According to the mythology of the ancient Greeks, Zeus was the king of the gods. He is portrayed as the ruler of both the sky and Mount Olympus, the highest mountain in Greece and the legendary home of all deities. Overthrowing his father to come into power, he is said to control the world with thunder and lightning. Through many lovers, he produced a large number children, many of whom were also gods and goddesses. People worshiped many different versions of him, with comparative figures existing in several other cultures.
Roles and Associations
Zeus’ main job was to rule over the sky, but he also had a number of other roles according to various traditions. Some individuals considered him to be the god of crops and harvests, and he is sometimes associated with nature. Many ancient people believed he was a patron of hospitality, as well. A god of justice, he punished liars, keeping people to their oaths, and he brought wrath on dishonest merchants and traders.
Given these duties, he became associated with the oak, his favorite tree, and the eagle, his bird. Both represent courage, strength and righteousness. Some images show him with or as a bull. He is often depicted holding either a thunderbolt or scepter, gathering clouds or sitting as though on a throne.
Greek mythology says that Zeus was the youngest child of Cronus, sometimes called Cronos or Kronos, and Rhea, both of whom were Titans — the children of the Earth and Heavens. Fearing that one of his sons would overthrow him as a prophesy had foretold, Cronus swallowed the rest of Rhea’s children: Hades, Poseidon, Hera, Demeter and Hestia. To protect her new son, whom she delivered in Crete, she wrapped a rock in swaddling clothes and gave it to her husband to consume. Stories vary about how and where he grew up, but a common thread is that he initially was hidden in a cave on Mount Ida.
Overthrow of Cronus
After reaching adulthood, Zeus confronted Cronus and forced him to vomit up Rhea’s offspring. He also set Cronus’ brothers — the Cyclopes, Hecatonchires and Gigantes — free from Tartarus, a place of intense suffering said to exist below the underworld. The Cyclopes were so grateful that they brought lightning and thunder out of their hiding place and gave them as a present to the hero, who later used them to exercise his power.
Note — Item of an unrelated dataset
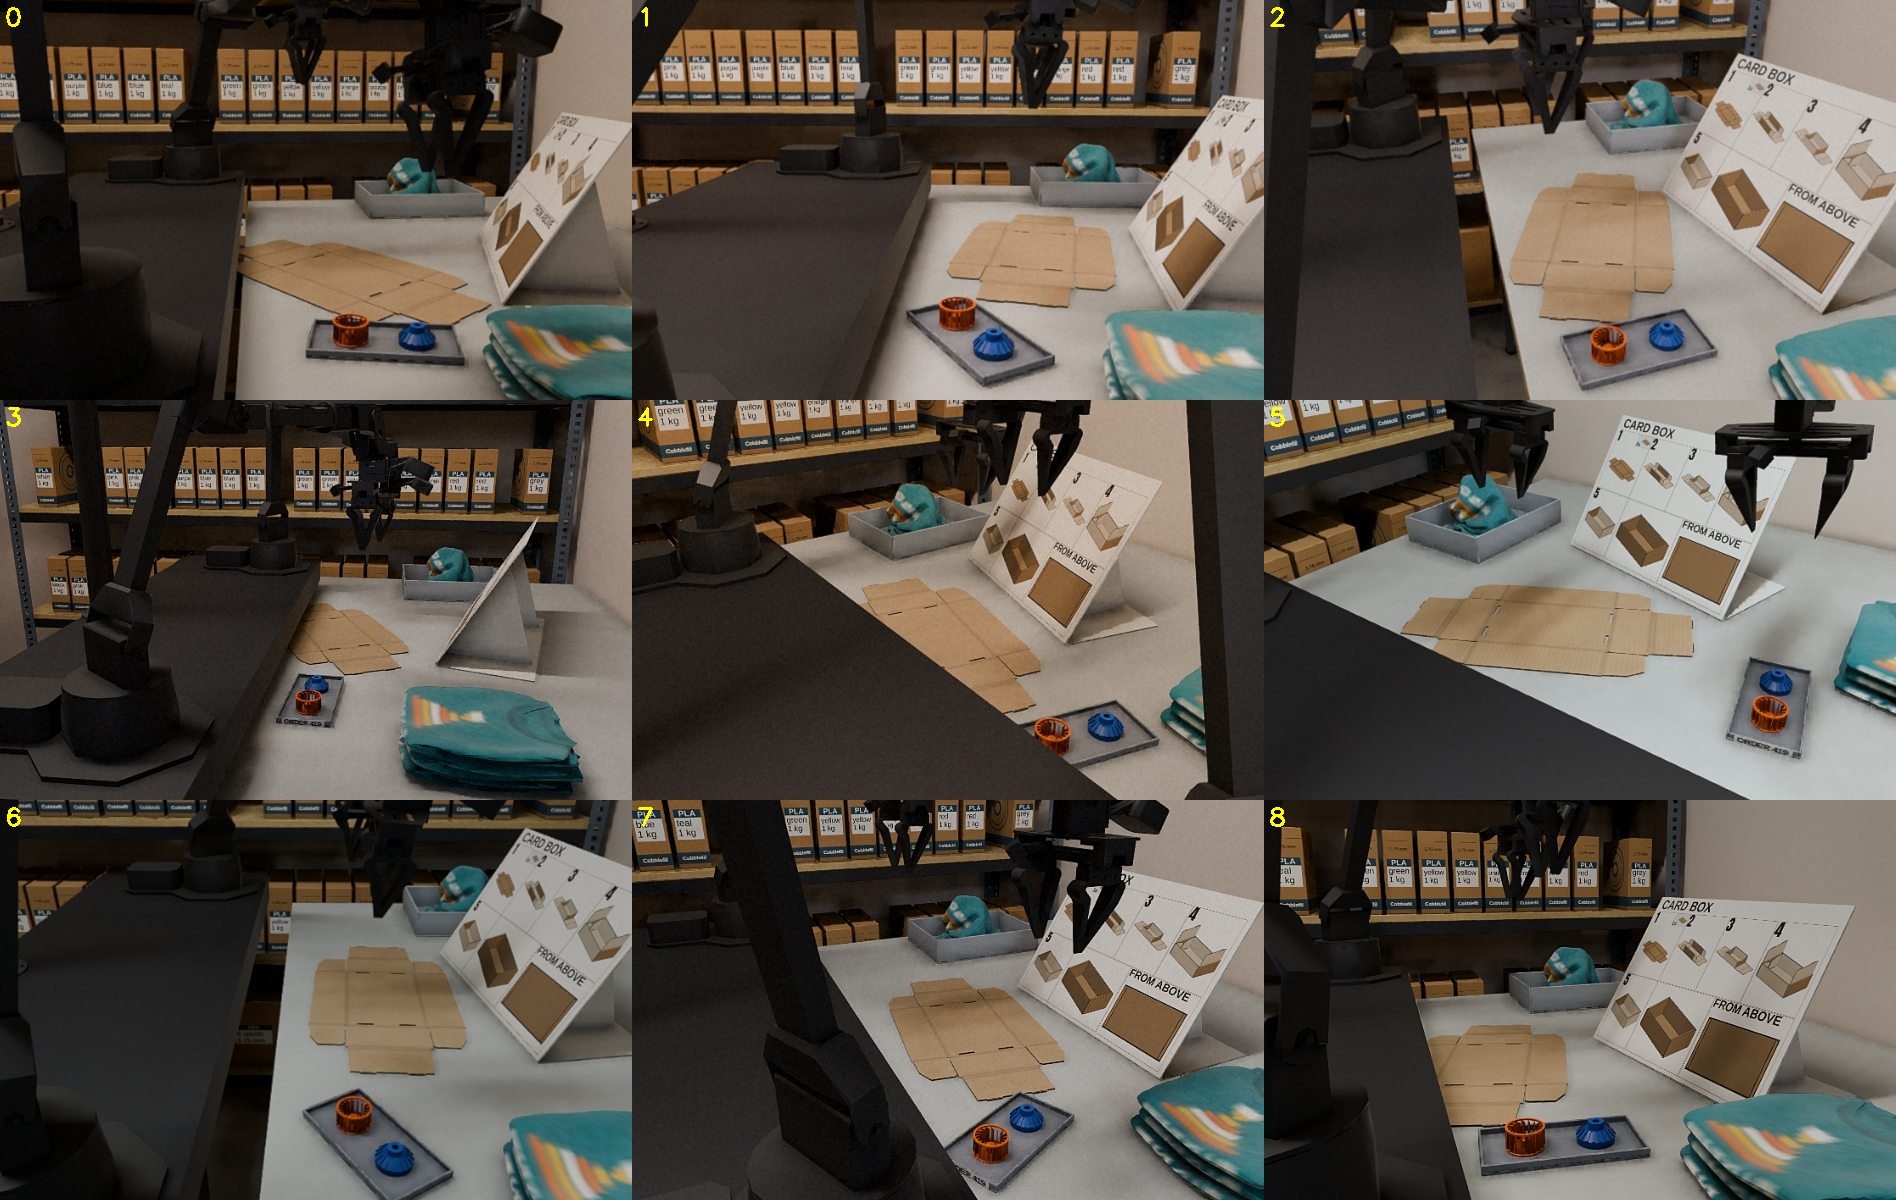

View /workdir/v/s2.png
Supported by his siblings and Cronus’ brothers, Zeus fought his father and the other Titans in a great battle called the Titanomachy. Emerging victorious, he sent the defeated gods into Tartarus, and he cast lots with his brothers to divide up rule of the world. Hades received the underworld, Poseidon got the sea, and Zeus took the sky. Together, all three brothers had some control over the Earth.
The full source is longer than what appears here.